The point is: there are actually 5 types of SMB companies -and this is without taking into consideration verticals and business types: sustainable or growth oriented. If you agree with the distinction made above, you would also agree that treating SMB as one integrated space may not be the right thing to do. My advice is simple:
- Create your modification of this definition based on verticals, industries and geography.
- Decide if you want to sell to all the SMB categories. For many companies it would be wise to exclude some and focus on the ones more suitable for their products and processes.

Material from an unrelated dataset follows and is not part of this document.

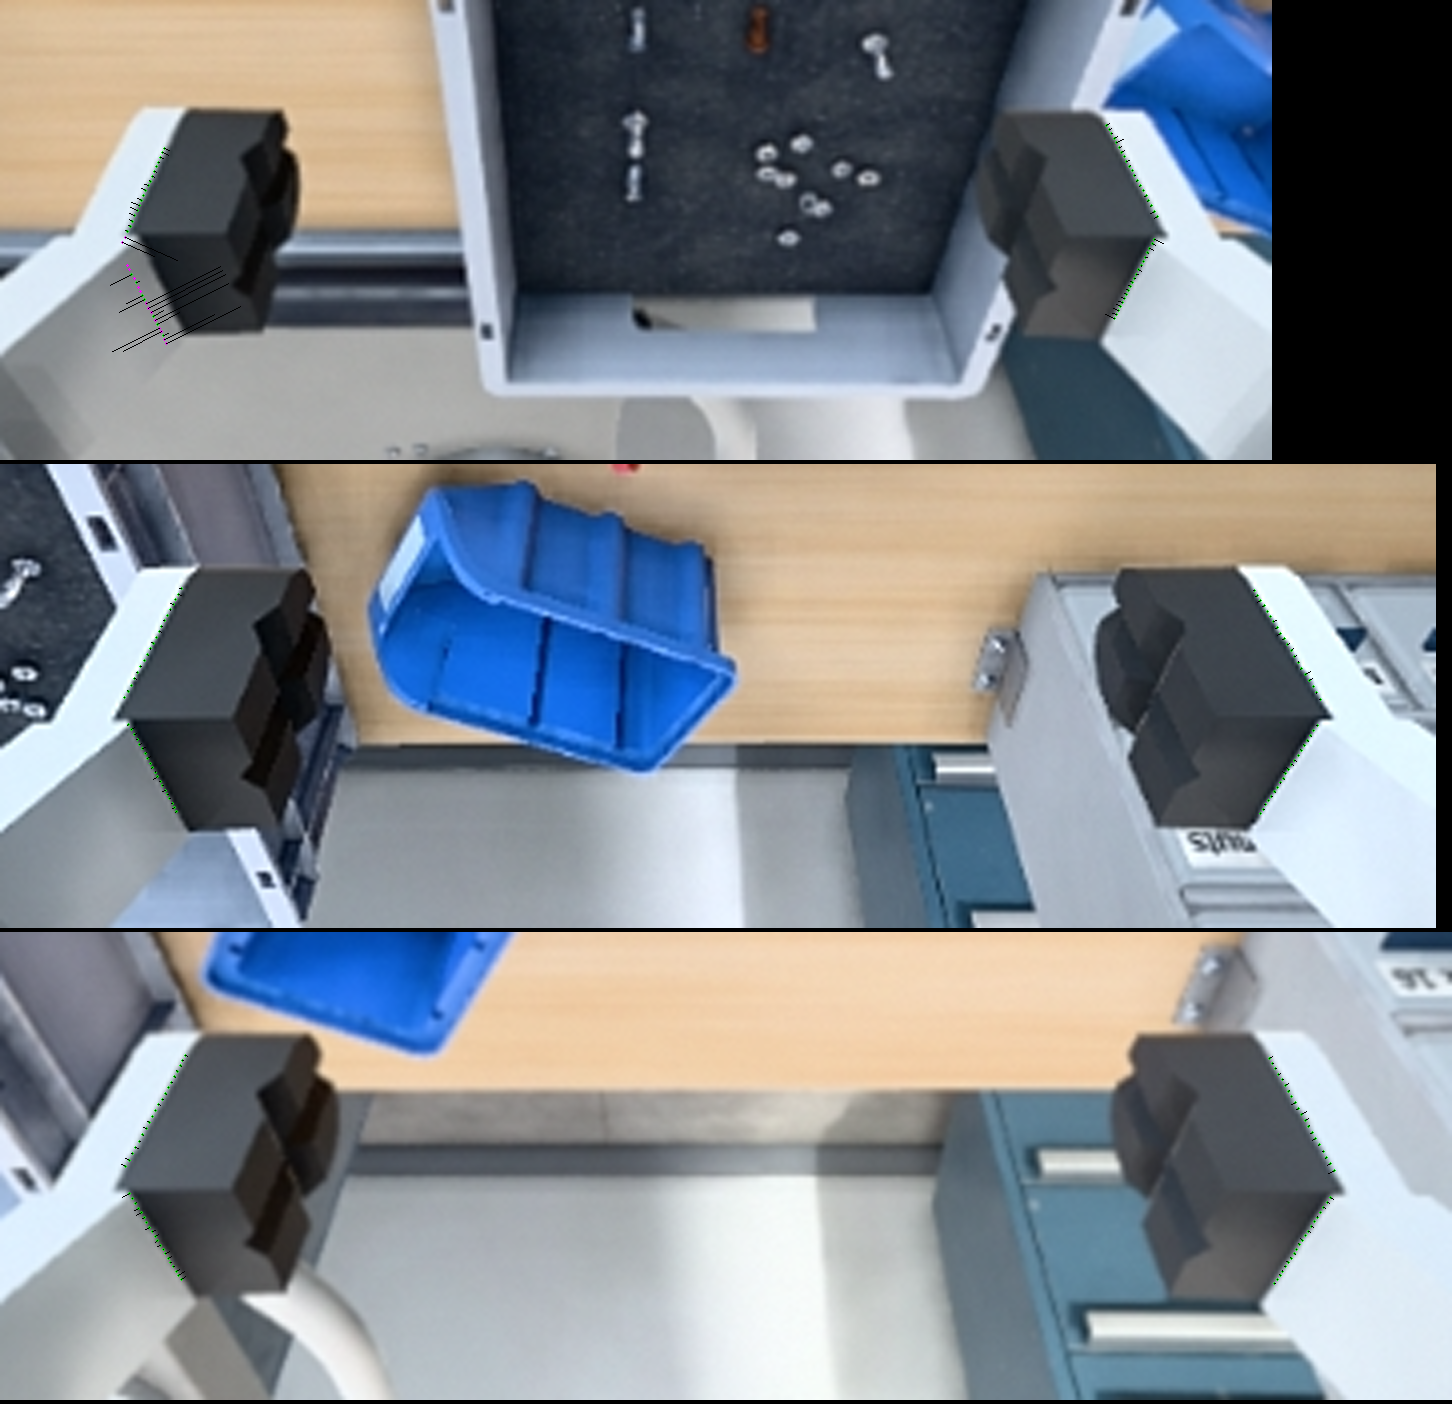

- Define different go-to-market strategies for the family-oriented businesses, the small companies and the medium companies. Consider establishing different teams for each category with different goals and KPIs.
- If you go down market, you will need volume oriented processes. Don’t try to “cheat down” and tweak mid-market processes to work for tiny companies.
- Don’t ask your mid-market people to sell to small companies or your large enterprise guys to sell to mid companies. It is good on paper but can’t work in real life due to different motivation and compensation.
- One size fits all works only with baseball caps.